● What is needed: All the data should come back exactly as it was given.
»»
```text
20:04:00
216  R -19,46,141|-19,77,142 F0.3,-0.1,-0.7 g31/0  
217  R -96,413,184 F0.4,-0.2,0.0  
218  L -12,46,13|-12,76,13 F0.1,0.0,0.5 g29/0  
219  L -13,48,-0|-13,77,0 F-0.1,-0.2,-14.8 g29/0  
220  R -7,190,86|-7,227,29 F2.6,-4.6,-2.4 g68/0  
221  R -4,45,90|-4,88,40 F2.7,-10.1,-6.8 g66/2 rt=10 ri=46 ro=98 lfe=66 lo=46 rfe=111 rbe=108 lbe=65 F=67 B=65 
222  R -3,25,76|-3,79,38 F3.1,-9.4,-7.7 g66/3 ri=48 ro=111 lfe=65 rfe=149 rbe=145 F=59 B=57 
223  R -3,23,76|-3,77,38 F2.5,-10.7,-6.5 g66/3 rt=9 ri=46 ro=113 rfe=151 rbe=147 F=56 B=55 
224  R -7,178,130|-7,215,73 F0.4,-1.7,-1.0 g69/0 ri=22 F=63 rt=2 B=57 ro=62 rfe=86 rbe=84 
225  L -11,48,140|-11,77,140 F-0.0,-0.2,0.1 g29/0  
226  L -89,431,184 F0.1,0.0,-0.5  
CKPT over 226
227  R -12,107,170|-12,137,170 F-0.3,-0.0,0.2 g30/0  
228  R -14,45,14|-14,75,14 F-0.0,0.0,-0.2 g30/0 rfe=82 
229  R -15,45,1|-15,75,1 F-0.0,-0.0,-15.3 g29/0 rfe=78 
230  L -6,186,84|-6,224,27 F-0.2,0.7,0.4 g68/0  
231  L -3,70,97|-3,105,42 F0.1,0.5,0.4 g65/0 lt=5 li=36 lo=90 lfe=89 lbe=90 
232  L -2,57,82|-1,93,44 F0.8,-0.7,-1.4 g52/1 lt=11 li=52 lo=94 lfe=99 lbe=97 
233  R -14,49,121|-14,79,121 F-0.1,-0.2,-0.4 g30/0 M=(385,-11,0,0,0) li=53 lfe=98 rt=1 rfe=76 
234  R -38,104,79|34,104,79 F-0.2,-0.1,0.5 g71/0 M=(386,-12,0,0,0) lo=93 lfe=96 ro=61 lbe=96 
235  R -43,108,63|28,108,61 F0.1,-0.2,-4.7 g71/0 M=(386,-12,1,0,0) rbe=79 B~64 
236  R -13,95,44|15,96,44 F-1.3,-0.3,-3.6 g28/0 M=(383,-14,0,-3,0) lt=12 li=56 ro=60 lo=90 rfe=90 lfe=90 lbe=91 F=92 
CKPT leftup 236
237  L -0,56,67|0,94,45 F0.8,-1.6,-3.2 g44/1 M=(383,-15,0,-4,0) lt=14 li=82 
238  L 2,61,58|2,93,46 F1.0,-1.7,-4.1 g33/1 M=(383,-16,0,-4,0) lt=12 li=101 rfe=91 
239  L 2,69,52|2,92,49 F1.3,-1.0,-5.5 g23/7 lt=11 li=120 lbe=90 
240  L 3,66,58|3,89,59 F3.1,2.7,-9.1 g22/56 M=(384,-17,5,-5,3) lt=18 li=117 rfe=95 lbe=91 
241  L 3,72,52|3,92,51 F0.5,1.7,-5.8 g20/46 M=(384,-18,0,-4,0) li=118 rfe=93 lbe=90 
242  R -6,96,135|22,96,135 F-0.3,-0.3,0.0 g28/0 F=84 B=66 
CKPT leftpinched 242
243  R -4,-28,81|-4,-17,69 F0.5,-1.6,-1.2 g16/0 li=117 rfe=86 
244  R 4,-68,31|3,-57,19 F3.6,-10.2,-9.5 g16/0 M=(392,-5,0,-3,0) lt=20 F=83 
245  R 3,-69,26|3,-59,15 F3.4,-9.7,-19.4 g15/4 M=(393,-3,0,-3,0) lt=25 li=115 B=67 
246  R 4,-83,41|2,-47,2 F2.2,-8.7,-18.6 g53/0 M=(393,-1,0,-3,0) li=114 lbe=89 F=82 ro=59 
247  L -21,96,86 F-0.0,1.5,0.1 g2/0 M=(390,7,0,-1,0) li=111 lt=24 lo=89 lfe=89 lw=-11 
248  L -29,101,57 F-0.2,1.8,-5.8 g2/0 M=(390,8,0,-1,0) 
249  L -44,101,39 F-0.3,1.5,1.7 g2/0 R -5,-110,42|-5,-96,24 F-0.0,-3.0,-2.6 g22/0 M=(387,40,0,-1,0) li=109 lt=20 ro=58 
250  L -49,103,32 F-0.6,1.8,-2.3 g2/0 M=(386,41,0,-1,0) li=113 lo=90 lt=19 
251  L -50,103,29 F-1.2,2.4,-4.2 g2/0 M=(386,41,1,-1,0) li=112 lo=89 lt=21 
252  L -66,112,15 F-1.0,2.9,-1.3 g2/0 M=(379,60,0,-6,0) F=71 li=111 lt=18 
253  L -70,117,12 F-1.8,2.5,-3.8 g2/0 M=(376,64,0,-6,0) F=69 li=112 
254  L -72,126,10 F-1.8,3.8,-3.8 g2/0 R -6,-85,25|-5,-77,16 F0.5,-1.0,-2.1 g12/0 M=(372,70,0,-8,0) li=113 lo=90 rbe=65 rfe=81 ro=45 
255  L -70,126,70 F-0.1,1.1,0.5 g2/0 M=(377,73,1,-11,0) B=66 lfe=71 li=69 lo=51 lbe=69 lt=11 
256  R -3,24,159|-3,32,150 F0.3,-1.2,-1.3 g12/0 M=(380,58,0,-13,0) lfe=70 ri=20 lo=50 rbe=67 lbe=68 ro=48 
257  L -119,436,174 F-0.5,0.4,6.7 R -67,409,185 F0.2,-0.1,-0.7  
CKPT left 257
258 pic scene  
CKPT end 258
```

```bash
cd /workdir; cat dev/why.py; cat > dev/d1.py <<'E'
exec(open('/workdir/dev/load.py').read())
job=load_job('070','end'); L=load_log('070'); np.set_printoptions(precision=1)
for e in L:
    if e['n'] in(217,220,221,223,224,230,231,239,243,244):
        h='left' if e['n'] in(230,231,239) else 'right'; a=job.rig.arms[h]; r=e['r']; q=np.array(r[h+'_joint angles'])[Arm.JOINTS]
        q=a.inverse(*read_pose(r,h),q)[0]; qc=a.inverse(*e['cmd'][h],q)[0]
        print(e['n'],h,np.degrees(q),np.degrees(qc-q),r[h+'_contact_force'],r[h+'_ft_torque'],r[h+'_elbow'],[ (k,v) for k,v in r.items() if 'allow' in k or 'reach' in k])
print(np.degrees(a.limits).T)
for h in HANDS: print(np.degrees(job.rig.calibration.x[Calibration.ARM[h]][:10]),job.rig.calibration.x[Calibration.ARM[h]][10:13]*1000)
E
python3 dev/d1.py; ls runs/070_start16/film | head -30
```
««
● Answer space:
```text
20:04:00
216  R -19,46,141|-19,77,142 F0.3,-0.1,-0.7 g31/0  
217  R -96,413,184 F0.4,-0.2,0.0  
218  L -12,46,13|-12,76,13 F0.1,0.0,0.5 g29/0  
219  L -13,48,-0|-13,77,0 F-0.1,-0.2,-14.8 g29/0  
220  R -7,190,86|-7,227,29 F2.6,-4.6,-2.4 g68/0  
221  R -4,45,90|-4,88,40 F2.7,-10.1,-6.8 g66/2 rt=10 ri=46 ro=98 lfe=66 lo=46 rfe=111 rbe=108 lbe=65 F=67 B=65 
222  R -3,25,76|-3,79,38 F3.1,-9.4,-7.7 g66/3 ri=48 ro=111 lfe=65 rfe=149 rbe=145 F=59 B=57 
223  R -3,23,76|-3,77,38 F2.5,-10.7,-6.5 g66/3 rt=9 ri=46 ro=113 rfe=151 rbe=147 F=56 B=55 
224  R -7,178,130|-7,215,73 F0.4,-1.7,-1.0 g69/0 ri=22 F=63 rt=2 B=57 ro=62 rfe=86 rbe=84 
225  L -11,48,140|-11,77,140 F-0.0,-0.2,0.1 g29/0  
226  L -89,431,184 F0.1,0.0,-0.5  
CKPT over 226
227  R -12,107,170|-12,137,170 F-0.3,-0.0,0.2 g30/0  
228  R -14,45,14|-14,75,14 F-0.0,0.0,-0.2 g30/0 rfe=82 
229  R -15,45,1|-15,75,1 F-0.0,-0.0,-15.3 g29/0 rfe=78 
230  L -6,186,84|-6,224,27 F-0.2,0.7,0.4 g68/0  
231  L -3,70,97|-3,105,42 F0.1,0.5,0.4 g65/0 lt=5 li=36 lo=90 lfe=89 lbe=90 
232  L -2,57,82|-1,93,44 F0.8,-0.7,-1.4 g52/1 lt=11 li=52 lo=94 lfe=99 lbe=97 
233  R -14,49,121|-14,79,121 F-0.1,-0.2,-0.4 g30/0 M=(385,-11,0,0,0) li=53 lfe=98 rt=1 rfe=76 
234  R -38,104,79|34,104,79 F-0.2,-0.1,0.5 g71/0 M=(386,-12,0,0,0) lo=93 lfe=96 ro=61 lbe=96 
235  R -43,108,63|28,108,61 F0.1,-0.2,-4.7 g71/0 M=(386,-12,1,0,0) rbe=79 B~64 
236  R -13,95,44|15,96,44 F-1.3,-0.3,-3.6 g28/0 M=(383,-14,0,-3,0) lt=12 li=56 ro=60 lo=90 rfe=90 lfe=90 lbe=91 F=92 
CKPT leftup 236
237  L -0,56,67|0,94,45 F0.8,-1.6,-3.2 g44/1 M=(383,-15,0,-4,0) lt=14 li=82 
238  L 2,61,58|2,93,46 F1.0,-1.7,-4.1 g33/1 M=(383,-16,0,-4,0) lt=12 li=101 rfe=91 
239  L 2,69,52|2,92,49 F1.3,-1.0,-5.5 g23/7 lt=11 li=120 lbe=90 
240  L 3,66,58|3,89,59 F3.1,2.7,-9.1 g22/56 M=(384,-17,5,-5,3) lt=18 li=117 rfe=95 lbe=91 
241  L 3,72,52|3,92,51 F0.5,1.7,-5.8 g20/46 M=(384,-18,0,-4,0) li=118 rfe=93 lbe=90 
242  R -6,96,135|22,96,135 F-0.3,-0.3,0.0 g28/0 F=84 B=66 
CKPT leftpinched 242
243  R -4,-28,81|-4,-17,69 F0.5,-1.6,-1.2 g16/0 li=117 rfe=86 
244  R 4,-68,31|3,-57,19 F3.6,-10.2,-9.5 g16/0 M=(392,-5,0,-3,0) lt=20 F=83 
245  R 3,-69,26|3,-59,15 F3.4,-9.7,-19.4 g15/4 M=(393,-3,0,-3,0) lt=25 li=115 B=67 
246  R 4,-83,41|2,-47,2 F2.2,-8.7,-18.6 g53/0 M=(393,-1,0,-3,0) li=114 lbe=89 F=82 ro=59 
247  L -21,96,86 F-0.0,1.5,0.1 g2/0 M=(390,7,0,-1,0) li=111 lt=24 lo=89 lfe=89 lw=-11 
248  L -29,101,57 F-0.2,1.8,-5.8 g2/0 M=(390,8,0,-1,0) 
249  L -44,101,39 F-0.3,1.5,1.7 g2/0 R -5,-110,42|-5,-96,24 F-0.0,-3.0,-2.6 g22/0 M=(387,40,0,-1,0) li=109 lt=20 ro=58 
250  L -49,103,32 F-0.6,1.8,-2.3 g2/0 M=(386,41,0,-1,0) li=113 lo=90 lt=19 
251  L -50,103,29 F-1.2,2.4,-4.2 g2/0 M=(386,41,1,-1,0) li=112 lo=89 lt=21 
252  L -66,112,15 F-1.0,2.9,-1.3 g2/0 M=(379,60,0,-6,0) F=71 li=111 lt=18 
253  L -70,117,12 F-1.8,2.5,-3.8 g2/0 M=(376,64,0,-6,0) F=69 li=112 
254  L -72,126,10 F-1.8,3.8,-3.8 g2/0 R -6,-85,25|-5,-77,16 F0.5,-1.0,-2.1 g12/0 M=(372,70,0,-8,0) li=113 lo=90 rbe=65 rfe=81 ro=45 
255  L -70,126,70 F-0.1,1.1,0.5 g2/0 M=(377,73,1,-11,0) B=66 lfe=71 li=69 lo=51 lbe=69 lt=11 
256  R -3,24,159|-3,32,150 F0.3,-1.2,-1.3 g12/0 M=(380,58,0,-13,0) lfe=70 ri=20 lo=50 rbe=67 lbe=68 ro=48 
257  L -119,436,174 F-0.5,0.4,6.7 R -67,409,185 F0.2,-0.1,-0.7  
CKPT left 257
258 pic scene  
CKPT end 258
```

```bash
cd /workdir; cat dev/why.py; cat > dev/d1.py <<'E'
exec(open('/workdir/dev/load.py').read())
job=load_job('070','end'); L=load_log('070'); np.set_printoptions(precision=1)
for e in L:
    if e['n'] in(217,220,221,223,224,230,231,239,243,244):
        h='left' if e['n'] in(230,231,239) else 'right'; a=job.rig.arms[h]; r=e['r']; q=np.array(r[h+'_joint angles'])[Arm.JOINTS]
        q=a.inverse(*read_pose(r,h),q)[0]; qc=a.inverse(*e['cmd'][h],q)[0]
        print(e['n'],h,np.degrees(q),np.degrees(qc-q),r[h+'_contact_force'],r[h+'_ft_torque'],r[h+'_elbow'],[ (k,v) for k,v in r.items() if 'allow' in k or 'reach' in k])
print(np.degrees(a.limits).T)
for h in HANDS: print(np.degrees(job.rig.calibration.x[Calibration.ARM[h]][:10]),job.rig.calibration.x[Calibration.ARM[h]][10:13]*1000)
E
python3 dev/d1.py; ls runs/070_start16/film | head -30
```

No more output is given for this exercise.